90話 あの日の思い出と立ち上がった勇者達ですか?

「そう。あれは君が復学してきた日だったと思う。」


 友達を思う彼は一言一言思い出すように語り始めた。



 ・・・回想シーン


 −−ドカッ!!


 たまり場にしている教室。

 物置小屋として使われている場所で物が陳列されていた。

 恐ろしく几帳面な人が管理しているのかもしれない。


 今、置かれた机が蹴り倒されたため物は散乱してしまったが・・・

 まぁ、ホコリも被っていたし今は使われていないのだろう。


 そして、荒々しく机を蹴った奴が怒りに任せて口を開いた。


「折角、あのクソ生意気なイッセイ=ル=シェルバルトが何処かに行ってくれて、後はアレス様をお呼びするだけだったんだのに・・・。」


 俺の目の前の男は拳を掌に打ち付け愚痴を溢す。

 コイツは俺と幼馴染だ。彼が子爵の子と、俺が男爵の子と言うことで身分の差はあるが、それ身分の差を超えた友情で結ばれた仲間だ。

 俺とコイツともう一人のやつが生まれた日、生まれた場所が一緒という奇妙な繋がりがある奴等だ。

 名前は、ザブクーロ=レ=ロニーコ 通称:ザック だ。


「おぉー。そいつはカッケー考えだ。いつお呼びするんだ?」


 俺の横でザックに相槌を打っていたのは、ドミニク=ロ=マクガイヤ 通称:ドーム だ。彼は俺と同じ男爵の子で、こいつも同じく同じ日、同じ場所で生まれた。幼馴染だった。
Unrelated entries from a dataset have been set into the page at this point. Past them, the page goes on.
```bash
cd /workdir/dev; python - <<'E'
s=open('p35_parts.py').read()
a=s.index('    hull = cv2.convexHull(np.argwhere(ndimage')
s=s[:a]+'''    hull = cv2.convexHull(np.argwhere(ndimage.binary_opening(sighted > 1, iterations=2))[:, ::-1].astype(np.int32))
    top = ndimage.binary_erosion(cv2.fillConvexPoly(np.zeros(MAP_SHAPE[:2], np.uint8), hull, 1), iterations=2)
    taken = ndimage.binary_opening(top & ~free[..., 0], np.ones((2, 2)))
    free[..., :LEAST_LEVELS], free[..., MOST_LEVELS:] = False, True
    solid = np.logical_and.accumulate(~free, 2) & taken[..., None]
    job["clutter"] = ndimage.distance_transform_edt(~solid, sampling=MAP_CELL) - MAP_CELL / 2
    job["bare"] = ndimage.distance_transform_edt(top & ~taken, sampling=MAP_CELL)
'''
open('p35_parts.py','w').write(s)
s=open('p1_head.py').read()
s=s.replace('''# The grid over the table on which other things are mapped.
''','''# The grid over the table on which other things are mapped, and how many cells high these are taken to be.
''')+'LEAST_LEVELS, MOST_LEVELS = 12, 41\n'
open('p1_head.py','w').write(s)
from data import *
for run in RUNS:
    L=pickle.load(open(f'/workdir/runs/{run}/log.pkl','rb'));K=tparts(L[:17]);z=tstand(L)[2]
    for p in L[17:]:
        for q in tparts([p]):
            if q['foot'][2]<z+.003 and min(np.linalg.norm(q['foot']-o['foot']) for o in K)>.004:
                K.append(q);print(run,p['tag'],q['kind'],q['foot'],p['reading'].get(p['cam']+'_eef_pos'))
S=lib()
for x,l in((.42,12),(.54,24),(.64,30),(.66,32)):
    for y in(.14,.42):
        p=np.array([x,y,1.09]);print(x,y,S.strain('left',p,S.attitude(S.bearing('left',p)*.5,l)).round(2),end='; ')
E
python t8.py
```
 俺の名前は、グレース=ロ=F=ニッチャー 通称:グレフ と呼ばれていた。


「いや。お断りされた。学園を休学して少し今の暮らしを満喫したいんだそうだ。」


 ザックはガッカリした顔で話をしていた。

 なので俺がフォローする。


「へぇ〜。それならいつもの如く3人でアレス様の所へ行ってお手伝いするか?」


 謹慎を食らっていた間、領地の農業を手伝っていた。

 アレス様は、その時から農業にハマってしまい謹慎が解けたあとも学園を休学して農業開拓を手伝っている。

 学園を辞めて領地経営に乗り出そうという勢いだ。。

 元々、俺達は家の命でアレス様に近付いた面子だ。

 成人し国に関われば手駒がいる。どんな仕事でもこなす。忠実な駒が・・・


 だが、アレス様はその跡取りの椅子を放棄しようとしているのだ。そんな事になれば俺達の今までの数年は完全に無駄になる。実家からすれば完全にハシゴを外された形だ。


 明らかに焦っているザック。家の事情は知っている。

 あまり上手く行っていないようだ。


 押してダメなら引いてみろってな。


 焦る彼のストレスを減らすため。

 そんな程度のつもりで話したのだが、


「グレフ。何を言っている。アレス様が出世しなければ俺達は終わりなんだぞ!! なぁ、ドーム。」

「なんかカッケー事になってるけど、多分そうだ。」


 マジギレされた。


「あいつだ。あいつが帰って来たからだ。あいつが近くにいると俺達は不幸になる。」

「そんなの濡れ衣だろう。」


 実際は、アレス様はシェルバルト家の三男。イッセイに感謝していた。

 やり甲斐があり自分の頑張った分だけ見返りがある。

 時には自然が立ちはだかるが、それも長年の知恵で解決可能、更に発展の余地が凄くある。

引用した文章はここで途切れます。